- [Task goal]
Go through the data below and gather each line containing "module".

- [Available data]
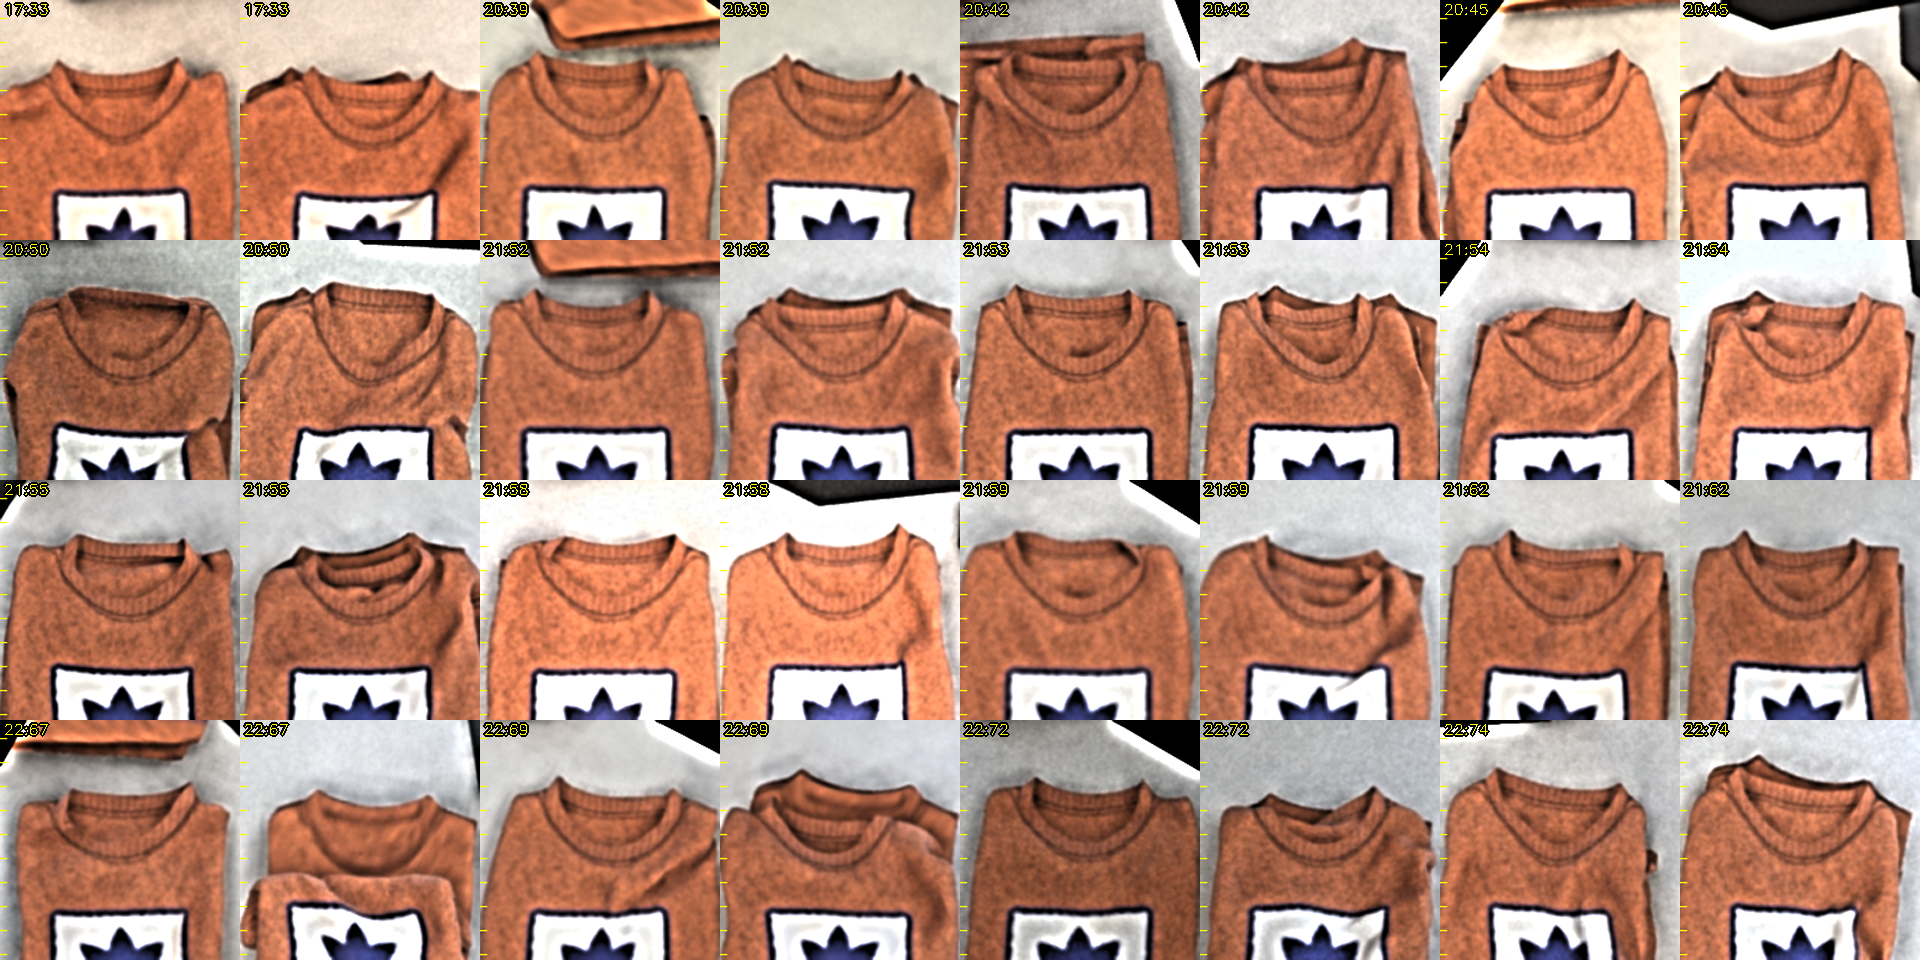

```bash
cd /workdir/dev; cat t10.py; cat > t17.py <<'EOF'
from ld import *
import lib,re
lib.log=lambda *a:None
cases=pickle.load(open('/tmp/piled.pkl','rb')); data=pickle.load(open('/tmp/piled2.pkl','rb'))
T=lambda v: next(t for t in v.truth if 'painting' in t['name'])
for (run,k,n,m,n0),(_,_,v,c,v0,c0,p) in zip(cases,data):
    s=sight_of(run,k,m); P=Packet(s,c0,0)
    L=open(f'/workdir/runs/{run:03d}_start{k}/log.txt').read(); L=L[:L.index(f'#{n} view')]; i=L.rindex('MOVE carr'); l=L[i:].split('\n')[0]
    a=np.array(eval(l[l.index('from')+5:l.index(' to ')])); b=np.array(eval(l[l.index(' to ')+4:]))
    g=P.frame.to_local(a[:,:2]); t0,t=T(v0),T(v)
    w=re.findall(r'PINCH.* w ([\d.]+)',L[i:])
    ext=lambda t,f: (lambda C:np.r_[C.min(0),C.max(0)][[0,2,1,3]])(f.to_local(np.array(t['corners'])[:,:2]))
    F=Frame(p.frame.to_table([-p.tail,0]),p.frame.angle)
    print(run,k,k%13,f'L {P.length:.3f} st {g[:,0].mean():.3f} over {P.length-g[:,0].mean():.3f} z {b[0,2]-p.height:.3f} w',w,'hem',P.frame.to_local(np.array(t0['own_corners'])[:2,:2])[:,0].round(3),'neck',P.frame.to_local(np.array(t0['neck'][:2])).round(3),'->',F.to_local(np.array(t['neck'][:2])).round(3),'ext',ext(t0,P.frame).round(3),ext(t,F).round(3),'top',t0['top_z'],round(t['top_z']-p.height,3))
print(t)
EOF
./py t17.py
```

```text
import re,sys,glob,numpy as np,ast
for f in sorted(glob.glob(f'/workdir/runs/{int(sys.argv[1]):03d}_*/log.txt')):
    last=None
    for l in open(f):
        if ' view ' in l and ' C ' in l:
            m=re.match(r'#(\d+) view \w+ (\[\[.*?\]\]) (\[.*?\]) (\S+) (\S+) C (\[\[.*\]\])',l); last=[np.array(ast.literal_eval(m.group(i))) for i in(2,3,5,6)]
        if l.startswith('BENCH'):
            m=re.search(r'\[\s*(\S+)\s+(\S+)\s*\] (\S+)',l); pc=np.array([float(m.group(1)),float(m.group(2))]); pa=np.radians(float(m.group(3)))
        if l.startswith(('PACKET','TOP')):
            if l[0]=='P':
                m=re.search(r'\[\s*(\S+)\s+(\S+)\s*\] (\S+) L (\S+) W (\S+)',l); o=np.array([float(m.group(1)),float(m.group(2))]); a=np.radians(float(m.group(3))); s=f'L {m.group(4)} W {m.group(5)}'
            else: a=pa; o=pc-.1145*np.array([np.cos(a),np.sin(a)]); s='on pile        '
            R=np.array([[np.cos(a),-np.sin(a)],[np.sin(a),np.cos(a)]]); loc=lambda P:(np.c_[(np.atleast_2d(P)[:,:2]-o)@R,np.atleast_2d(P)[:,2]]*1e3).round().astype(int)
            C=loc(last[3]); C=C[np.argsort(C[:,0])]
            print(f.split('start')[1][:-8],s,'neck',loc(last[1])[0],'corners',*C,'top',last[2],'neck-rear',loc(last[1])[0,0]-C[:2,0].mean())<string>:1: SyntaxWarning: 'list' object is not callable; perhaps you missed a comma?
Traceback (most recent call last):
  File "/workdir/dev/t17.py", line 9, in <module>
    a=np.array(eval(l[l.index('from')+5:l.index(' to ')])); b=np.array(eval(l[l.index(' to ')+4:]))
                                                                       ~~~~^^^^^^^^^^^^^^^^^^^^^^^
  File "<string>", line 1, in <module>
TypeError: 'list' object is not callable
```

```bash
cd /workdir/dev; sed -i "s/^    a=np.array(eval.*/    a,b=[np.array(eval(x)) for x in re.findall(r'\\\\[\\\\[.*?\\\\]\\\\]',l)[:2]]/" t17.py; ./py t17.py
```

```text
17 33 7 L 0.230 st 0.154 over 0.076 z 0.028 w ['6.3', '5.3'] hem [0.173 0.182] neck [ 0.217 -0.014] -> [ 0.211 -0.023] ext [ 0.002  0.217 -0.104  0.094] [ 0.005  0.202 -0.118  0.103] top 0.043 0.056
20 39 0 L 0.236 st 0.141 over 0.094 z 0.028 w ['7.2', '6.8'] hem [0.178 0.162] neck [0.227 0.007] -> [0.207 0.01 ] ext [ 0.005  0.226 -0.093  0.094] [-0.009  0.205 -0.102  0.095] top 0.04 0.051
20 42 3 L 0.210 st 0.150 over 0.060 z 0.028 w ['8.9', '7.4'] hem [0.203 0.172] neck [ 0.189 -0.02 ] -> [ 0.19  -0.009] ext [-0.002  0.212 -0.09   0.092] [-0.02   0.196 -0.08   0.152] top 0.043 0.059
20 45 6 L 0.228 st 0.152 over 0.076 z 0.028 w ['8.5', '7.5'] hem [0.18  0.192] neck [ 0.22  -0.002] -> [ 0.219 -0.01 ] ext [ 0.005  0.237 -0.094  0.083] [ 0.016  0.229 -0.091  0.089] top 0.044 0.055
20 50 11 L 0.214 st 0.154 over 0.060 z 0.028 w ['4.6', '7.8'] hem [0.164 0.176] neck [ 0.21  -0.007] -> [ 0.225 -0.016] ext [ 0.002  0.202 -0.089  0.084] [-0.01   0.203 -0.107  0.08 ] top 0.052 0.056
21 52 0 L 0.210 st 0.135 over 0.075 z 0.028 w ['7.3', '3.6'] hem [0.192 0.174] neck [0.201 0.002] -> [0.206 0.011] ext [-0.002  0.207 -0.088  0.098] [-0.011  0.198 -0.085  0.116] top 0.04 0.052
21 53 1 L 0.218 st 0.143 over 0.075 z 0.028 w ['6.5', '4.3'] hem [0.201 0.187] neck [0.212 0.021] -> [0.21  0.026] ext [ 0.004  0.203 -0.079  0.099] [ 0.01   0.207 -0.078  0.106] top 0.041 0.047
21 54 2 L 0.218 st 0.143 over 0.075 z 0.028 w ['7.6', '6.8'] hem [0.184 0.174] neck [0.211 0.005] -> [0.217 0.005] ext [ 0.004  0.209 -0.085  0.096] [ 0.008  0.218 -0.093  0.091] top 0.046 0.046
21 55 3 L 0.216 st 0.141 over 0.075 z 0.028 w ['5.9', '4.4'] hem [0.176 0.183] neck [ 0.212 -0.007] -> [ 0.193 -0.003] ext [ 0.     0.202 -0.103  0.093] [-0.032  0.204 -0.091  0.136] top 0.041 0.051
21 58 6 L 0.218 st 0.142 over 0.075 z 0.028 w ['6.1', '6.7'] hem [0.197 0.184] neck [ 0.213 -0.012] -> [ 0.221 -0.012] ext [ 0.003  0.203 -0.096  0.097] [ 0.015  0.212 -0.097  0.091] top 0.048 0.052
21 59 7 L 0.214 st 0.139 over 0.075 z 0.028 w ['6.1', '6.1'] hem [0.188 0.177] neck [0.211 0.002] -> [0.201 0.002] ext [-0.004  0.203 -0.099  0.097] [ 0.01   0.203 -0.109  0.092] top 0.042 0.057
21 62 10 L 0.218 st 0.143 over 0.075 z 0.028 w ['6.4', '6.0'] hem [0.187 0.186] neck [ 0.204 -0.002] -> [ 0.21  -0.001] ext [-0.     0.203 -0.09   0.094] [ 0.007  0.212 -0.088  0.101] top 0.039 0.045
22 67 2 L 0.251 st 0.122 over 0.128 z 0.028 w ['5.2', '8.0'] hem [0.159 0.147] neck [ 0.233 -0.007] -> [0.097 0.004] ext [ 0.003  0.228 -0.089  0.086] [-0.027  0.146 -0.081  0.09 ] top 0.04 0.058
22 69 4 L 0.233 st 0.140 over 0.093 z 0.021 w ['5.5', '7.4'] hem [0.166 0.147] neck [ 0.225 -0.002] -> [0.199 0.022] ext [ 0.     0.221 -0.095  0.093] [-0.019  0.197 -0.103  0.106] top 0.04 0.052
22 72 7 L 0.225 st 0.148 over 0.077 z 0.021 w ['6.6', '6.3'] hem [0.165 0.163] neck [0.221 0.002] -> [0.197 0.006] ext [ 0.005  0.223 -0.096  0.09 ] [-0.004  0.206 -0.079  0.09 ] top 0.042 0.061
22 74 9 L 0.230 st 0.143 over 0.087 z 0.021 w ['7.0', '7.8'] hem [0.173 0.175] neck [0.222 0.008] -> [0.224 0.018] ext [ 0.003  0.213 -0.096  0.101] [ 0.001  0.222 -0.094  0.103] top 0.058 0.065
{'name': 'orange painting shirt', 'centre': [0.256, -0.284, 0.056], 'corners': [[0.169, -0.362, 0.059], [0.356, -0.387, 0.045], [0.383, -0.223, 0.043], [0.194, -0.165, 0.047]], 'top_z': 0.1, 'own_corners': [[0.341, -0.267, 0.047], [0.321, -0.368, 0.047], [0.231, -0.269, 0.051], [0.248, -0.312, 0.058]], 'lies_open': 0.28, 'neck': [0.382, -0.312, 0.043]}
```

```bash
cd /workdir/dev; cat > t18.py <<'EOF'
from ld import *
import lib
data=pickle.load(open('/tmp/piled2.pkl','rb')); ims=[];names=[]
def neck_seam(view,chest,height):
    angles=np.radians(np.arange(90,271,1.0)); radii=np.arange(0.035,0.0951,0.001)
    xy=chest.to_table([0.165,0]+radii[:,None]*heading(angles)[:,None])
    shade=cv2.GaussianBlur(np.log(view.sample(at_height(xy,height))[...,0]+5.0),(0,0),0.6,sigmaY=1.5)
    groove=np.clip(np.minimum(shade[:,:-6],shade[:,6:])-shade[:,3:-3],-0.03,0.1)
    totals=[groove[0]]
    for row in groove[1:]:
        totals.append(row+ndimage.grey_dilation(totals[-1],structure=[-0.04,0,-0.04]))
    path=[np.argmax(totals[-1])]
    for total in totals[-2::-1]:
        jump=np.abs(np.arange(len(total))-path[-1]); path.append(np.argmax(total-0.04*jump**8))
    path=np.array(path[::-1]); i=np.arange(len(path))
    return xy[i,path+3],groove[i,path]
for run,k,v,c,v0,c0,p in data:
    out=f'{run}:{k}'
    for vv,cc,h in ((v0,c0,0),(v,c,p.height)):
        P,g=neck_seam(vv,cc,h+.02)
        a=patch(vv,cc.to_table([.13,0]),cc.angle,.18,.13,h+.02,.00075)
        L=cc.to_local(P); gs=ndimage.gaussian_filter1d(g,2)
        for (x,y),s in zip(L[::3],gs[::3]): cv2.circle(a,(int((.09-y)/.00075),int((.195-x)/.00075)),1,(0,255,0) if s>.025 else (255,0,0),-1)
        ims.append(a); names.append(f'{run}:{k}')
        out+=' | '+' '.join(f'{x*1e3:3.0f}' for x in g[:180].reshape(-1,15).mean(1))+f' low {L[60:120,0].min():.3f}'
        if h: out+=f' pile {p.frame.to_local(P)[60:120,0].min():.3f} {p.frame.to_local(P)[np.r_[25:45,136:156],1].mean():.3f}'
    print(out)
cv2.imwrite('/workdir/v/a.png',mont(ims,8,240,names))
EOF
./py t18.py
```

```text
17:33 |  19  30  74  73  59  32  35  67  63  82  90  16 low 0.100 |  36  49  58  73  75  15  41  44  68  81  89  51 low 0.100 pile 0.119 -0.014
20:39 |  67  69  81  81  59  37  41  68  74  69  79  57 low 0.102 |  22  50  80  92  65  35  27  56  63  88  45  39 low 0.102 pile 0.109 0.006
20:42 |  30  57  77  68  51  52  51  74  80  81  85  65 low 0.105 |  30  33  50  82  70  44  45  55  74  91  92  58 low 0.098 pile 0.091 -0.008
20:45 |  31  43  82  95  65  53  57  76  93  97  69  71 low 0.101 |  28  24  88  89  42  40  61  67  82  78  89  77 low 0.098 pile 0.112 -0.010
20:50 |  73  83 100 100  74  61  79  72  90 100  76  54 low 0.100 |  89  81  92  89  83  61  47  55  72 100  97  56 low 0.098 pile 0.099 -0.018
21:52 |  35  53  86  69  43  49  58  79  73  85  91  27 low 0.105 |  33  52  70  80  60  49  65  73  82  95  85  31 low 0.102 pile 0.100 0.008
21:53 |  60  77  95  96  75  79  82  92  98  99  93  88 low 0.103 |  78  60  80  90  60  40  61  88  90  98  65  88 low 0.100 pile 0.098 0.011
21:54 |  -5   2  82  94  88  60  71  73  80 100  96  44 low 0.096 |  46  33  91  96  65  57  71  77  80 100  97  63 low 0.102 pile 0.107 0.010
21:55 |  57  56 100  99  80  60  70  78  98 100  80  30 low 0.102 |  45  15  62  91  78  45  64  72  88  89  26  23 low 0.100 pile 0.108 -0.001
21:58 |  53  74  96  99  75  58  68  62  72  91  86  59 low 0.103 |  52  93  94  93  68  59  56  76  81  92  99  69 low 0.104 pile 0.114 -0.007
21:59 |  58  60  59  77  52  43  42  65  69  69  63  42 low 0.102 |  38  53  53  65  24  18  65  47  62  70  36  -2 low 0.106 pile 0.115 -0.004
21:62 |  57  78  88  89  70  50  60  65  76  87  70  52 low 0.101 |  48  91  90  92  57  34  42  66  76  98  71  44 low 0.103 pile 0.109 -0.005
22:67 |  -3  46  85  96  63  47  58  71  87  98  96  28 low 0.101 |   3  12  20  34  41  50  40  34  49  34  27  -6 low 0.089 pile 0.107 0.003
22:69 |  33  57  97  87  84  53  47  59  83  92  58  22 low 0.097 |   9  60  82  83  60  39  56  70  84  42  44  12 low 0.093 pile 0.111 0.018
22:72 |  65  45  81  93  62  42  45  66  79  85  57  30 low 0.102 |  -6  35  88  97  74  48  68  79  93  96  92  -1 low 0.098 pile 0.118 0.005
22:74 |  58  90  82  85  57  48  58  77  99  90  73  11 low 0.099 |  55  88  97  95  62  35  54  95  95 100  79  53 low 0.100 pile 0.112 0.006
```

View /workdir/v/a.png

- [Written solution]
  File "/workdir/dev/t17.py", line 9, in <module>
  File "<string>", line 1, in <module>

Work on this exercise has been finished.